Driving the news: Bank of America chief economist Michelle Meyer was the latest to raise her GDP growth targets — to 6% for 2021 and 4.5% for 2022.

  • Meyer's bullish prediction is even more rosy-eyed than the latest from the exceptionally exuberant Goldman Sachs, which raised its GDP expectations to 7% for this year (including expectations for 6%, 11%, 8.5% and 6% growth for each of the year's quarters) but 2.4% GDP growth next year.
  • "The risk is that growth will be even stronger given prospects for greater stimulus," Meyer wrote in a note to clients Friday.
  • "The impact of the House $1.9tn Covid relief bill, if enacted, will have delayed and diminishing returns. As such, while greater stimulus will drive up growth for 2021 there could be more potential upside for 2022."

Between the lines: Meyer even argues that the U.S. output gap surplus could increase to 3.9% by the end of next year, "which would be the greatest surplus since 1973."

How it works: Pantheon Macroeconomics chief economist Ian Shepherdson says the services sector will be the main beneficiary of the upcoming surge in spending, "But people have so much cash that spending on goods can keep rising too," he said in a note.

  • "Scope for further increases in auto sales and purchases of housing-related items is still substantial."

Where it stands: The New York Fed's GDPNow tracker estimates the U.S. will see 8.3% GDP growth in the first quarter.

  • The Atlanta Fed's GDPNow tracker forecasts 9.5% growth this quarter.

Real-time data shows continued struggle

Data: New York Fed; Chart: Axios Visuals
Data: New York Fed; Chart: Axios Visuals

The bubbly outlook for 2021 does not square with the New York Fed's reading of real-time economic data, which is once again trending lower thanks to Thursday's initial jobless claims reading and a decrease in rail traffic, which more than offset increases in retail sales and tax withholding.

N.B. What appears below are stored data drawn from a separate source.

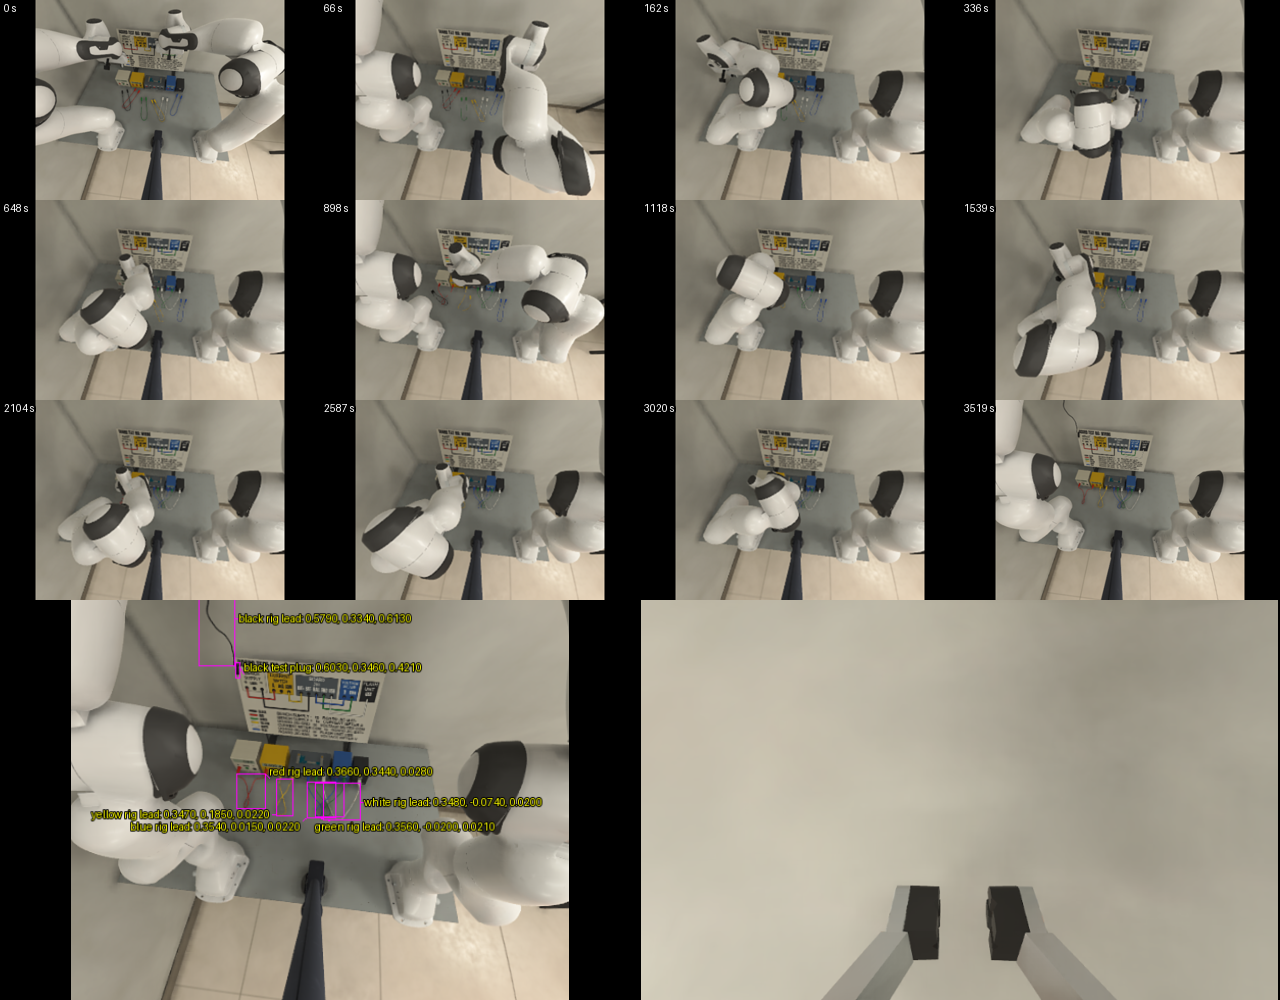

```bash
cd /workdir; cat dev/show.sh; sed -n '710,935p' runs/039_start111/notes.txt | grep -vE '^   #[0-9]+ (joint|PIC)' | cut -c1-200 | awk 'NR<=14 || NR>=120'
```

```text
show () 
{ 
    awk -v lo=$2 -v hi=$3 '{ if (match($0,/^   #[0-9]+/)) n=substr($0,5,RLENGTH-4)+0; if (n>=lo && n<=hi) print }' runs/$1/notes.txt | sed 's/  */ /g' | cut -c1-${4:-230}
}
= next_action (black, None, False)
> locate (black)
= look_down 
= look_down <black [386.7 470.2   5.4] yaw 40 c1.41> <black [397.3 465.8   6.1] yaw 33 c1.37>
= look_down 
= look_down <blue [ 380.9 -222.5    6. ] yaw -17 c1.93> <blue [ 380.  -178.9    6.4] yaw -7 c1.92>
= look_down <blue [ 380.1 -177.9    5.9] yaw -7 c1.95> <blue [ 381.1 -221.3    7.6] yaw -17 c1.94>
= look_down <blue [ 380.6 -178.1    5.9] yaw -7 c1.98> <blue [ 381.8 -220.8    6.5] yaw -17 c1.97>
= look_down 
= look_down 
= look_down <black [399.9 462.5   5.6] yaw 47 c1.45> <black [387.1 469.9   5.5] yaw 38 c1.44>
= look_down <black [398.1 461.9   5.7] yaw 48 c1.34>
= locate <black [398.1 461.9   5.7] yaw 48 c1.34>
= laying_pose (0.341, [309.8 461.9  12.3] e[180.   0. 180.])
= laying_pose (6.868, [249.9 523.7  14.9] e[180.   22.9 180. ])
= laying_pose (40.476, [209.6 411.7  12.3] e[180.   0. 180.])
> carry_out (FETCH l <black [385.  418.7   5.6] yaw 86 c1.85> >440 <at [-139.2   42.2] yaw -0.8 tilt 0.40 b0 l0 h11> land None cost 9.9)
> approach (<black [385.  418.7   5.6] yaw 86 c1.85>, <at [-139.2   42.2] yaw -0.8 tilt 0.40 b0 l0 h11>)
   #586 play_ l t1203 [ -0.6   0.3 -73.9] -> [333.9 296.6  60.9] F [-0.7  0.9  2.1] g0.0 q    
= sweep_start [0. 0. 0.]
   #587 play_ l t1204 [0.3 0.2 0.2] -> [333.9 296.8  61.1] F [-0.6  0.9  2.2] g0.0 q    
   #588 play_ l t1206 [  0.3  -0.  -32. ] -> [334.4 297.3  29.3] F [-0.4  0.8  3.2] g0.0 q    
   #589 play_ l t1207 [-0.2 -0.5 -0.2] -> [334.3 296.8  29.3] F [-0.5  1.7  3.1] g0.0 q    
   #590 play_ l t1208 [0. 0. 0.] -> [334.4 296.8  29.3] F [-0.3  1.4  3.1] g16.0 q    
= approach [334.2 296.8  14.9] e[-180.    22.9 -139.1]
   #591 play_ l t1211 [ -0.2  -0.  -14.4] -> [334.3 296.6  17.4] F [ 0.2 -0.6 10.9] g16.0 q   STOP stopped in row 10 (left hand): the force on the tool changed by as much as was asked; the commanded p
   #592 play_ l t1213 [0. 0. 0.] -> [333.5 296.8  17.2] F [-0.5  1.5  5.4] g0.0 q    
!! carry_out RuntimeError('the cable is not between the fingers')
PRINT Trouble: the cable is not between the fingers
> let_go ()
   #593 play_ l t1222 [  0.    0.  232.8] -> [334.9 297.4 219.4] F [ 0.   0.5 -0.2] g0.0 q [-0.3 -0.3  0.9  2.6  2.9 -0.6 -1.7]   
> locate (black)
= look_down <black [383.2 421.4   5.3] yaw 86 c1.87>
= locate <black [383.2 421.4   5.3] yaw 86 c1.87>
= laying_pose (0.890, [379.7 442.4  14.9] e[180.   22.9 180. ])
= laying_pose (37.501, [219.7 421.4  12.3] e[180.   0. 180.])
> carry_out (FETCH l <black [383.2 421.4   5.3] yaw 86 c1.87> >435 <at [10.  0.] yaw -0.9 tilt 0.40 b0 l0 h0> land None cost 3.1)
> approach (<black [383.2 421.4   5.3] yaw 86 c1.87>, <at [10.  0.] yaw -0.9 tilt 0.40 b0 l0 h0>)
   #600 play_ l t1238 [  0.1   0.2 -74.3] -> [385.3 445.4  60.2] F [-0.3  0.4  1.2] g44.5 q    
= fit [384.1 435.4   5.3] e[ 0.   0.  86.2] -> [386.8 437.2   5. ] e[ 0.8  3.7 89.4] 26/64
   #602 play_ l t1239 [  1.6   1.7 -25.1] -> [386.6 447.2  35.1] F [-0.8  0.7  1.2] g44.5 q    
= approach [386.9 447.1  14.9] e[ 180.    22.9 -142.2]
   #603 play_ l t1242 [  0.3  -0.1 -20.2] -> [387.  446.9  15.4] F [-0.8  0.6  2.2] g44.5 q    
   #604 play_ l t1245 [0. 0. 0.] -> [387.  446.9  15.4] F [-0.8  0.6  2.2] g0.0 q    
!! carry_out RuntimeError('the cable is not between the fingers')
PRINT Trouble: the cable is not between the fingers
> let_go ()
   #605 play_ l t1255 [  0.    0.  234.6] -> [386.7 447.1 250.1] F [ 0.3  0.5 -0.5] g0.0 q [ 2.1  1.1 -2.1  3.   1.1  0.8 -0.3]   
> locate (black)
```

By the numbers: First-time unemployment reports totaled nearly 1.4 million for the week ending Feb. 13 — over 862,000 traditional claims and more than 516,000 Pandemic Unemployment Assistance claims (an increase of almost 175,000 from the previous week).

  • It was the 48th straight week that at least 1 million people had filed for unemployment benefits and a substantive increase from the past two weeks when the number of initial jobless claims first began rising.
  • Rail traffic also showed a 7% decrease in total carloads from its commensurate 2020 level and a decline from its weekly average, according to data from the American Association of Railroads.

One level deeper: The jobs recovery has come to a screeching halt and over the past few months an increasing number of businesses are citing reasons other than the pandemic for pullbacks in hiring and rising layoffs.

  • And an increasing number of companies, especially small businesses, are again noting the difficulty of finding workers, despite an unemployment rate that both Fed chair Jerome Powell and Treasury Secretary Janet Yellen say is at a real rate of 10% and a labor force participation rate at its lowest level since 1975.

Further, even though top economists have largely shrugged off inflation worries, U.S. gas prices have reached their highest in a year, according to data from GasBuddy, mortgage rates jumped to a three-month high last week and food prices hit a 6.5-year high last month.

  • All are expected to keep rising.